Tin-Aicha, Cercle de Gargando – ce 19 juillet— Par Mohamed AG Ahmedou.

Alors que le spectre de la conflictualité et de l’incertitude politique ne cesse de hanter le Mali, la dernière opération de frappe par drone, prétendument visant une « base logistique des terroristes » à Tin-Aicha, n’a fait que renforcer le sentiment d’une manipulation narrative. L’armée malienne, dans un communiqué officiel, annonçait la neutralisation d’une installation terroriste. Or, la réalité sur le terrain —et dans les esprits critiques— paraît bien différente.
Un coût exorbitant pour une cible erronée
Le tir du drone, évalué à près de 30 000 dollars américains, a visé un stock de sacs de charbons dans une localité périphérique. L’issue de cette frappe, loin de correspondre aux objectifs annoncés, s’est soldée par un échec cuisant puisque le projectile a manqué sa cible principale pour ne tuer qu’un petit oiseau. Ce contraste entre le montant engagé et la presque dérision du résultat soulève des questions sur la qualité du renseignement et la véracité des informations diffusées par l’état-major général. De telles erreurs, loin d’être anodines, traduisent une gestion chaotique des moyens militaires et un décalage flagrant entre les annonces officielles et la réalité sur le terrain.

Une continuité dans l’échec opérationnel
Ce coup d’éclat est loin d’être un cas isolé. Quelques jours auparavant, un tir de drone, prétendument orienté contre une cible stratégique, avait visé un point d’eau à Inkounfe, dans la commune de Kidal. L’opération, qui a causé la mort de trois ânes et blessé deux autres, témoigne d’un schéma récurrent : l’utilisation des drones, déjà coûteuse et techniquement discutable, semble davantage relever d’un simulacre de pouvoir que d’une réelle stratégie militaire. Chaque erreur de ciblage nourrit la méfiance, tant au sein de la population qu’auprès de la communauté internationale, et alimente les commentaires acerbes dénonçant une armée « mal informée » et plus préoccupée par la diffusion d’un simulacre d’efficacité que par la sécurisation réelle du territoire.
La dimension propagandiste d’une opération d’État
Au-delà des erreurs techniques, ces opérations par drone s’inscrivent dans une logique de propagande délibérée. Les autorités militaires maliennes, confrontées à des défis opérationnels et politiques majeurs, semblent utiliser ces interventions non pas pour renforcer la lutte contre les insurgés, mais pour détourner l’attention des échecs démocratiques et des dérives du pouvoir. Le discours officiel, évoquant la neutralisation de bases terroristes, se heurte à la réalité des opérations, qui laissent derrière elles une traînée de coûts inutiles et d’actions aux conséquences dérisoires, voire mêmes ridicules.

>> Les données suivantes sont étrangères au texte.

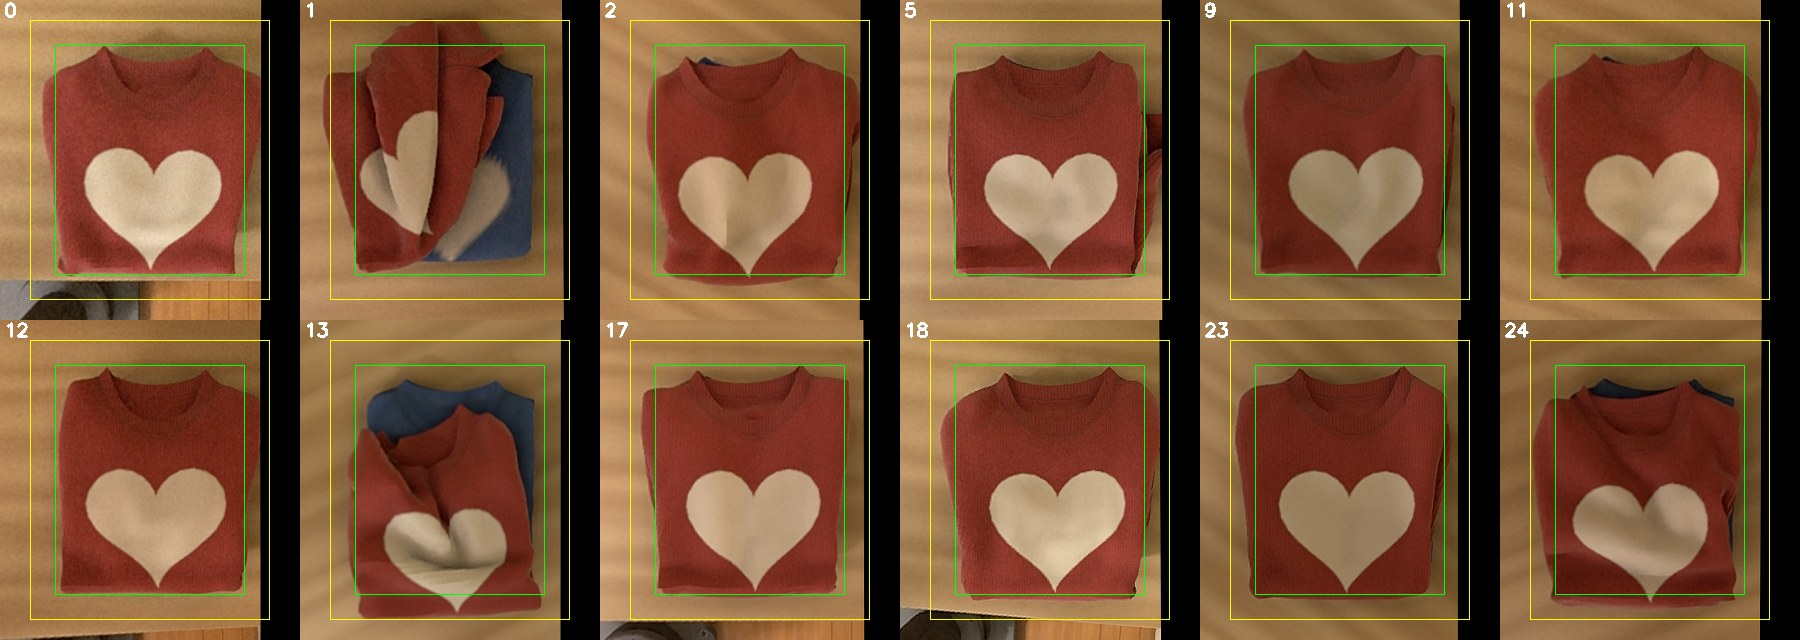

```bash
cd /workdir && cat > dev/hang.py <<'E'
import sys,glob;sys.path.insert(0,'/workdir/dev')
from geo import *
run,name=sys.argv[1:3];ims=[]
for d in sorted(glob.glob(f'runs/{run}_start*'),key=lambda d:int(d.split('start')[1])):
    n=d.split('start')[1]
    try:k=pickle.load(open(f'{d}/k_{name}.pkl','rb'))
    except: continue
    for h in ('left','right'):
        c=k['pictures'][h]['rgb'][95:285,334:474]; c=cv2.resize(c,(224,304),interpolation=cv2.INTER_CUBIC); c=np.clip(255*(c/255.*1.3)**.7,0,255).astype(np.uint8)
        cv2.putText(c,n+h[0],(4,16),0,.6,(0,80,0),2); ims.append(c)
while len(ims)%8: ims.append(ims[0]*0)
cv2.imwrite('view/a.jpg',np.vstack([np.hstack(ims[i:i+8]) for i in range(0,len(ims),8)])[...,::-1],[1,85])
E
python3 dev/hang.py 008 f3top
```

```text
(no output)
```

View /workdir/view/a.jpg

Cette manipulation narrative tend à occulter d’autres faits moins reluisants : l’histoire d’un groupe de militaires formés par des forces étrangères — de la MINUSMA aux opérations françaises et européennes — et qui, une fois investis du pouvoir, se seraient laissés séduire par des alliances avec des mercenaires russes et turcs. Dans ce scénario, les drones ne sont plus de simples outils de combat, mais des instruments de diversion, d’exhibition d’un pouvoir qui se maintient coûte que coûte, quitte à sacrifier la vérité sur l’autel de l’intérêt personnel et du maintien d’un régime contesté.
Un décor politique en crise
L’enchevêtrement des alliances politiques et militaires, la présence d’intellectuels expatriés dont le soutien aux régimes militaires se fait de plus en plus affirmé, révèle les méandres d’une crise institutionnelle profonde. L’usage instrumental du langage militaire et des opérations de drone participe d’un jeu de dupes destiné à masquer une impasse sécuritaire et démocratique. Le recours à ces instruments de guerre technologique pour propulser une rhétorique de victoire inéluctable ne peut faire disparaître la réalité d’un pays plongé dans une instabilité qui ne cesse de se complexifier.
L’opération de Tin-Aicha, aussi dérisoire soit-elle par son issue, met en lumière la dérive d’un appareil militaire qui semble avoir perdu de vue sa mission première. Entre erreurs de ciblage, gaspillage des deniers de l’État et propagande calculée, le Mali se trouve à la croisée de chemins. Il importe désormais de questionner ouvertement l’orientation stratégique et politique d’un pouvoir qui, en jouant avec les technologies de guerre, ne fait qu’approfondir le fossé entre le discours officiel et la réalité vécue par sa population. Un examen critique s’impose pour redonner au débat public la place d’une réflexion lucide et sincère sur les enjeux de cette « nouvelle guerre de représentation » qui divise autant qu’elle déstabilise.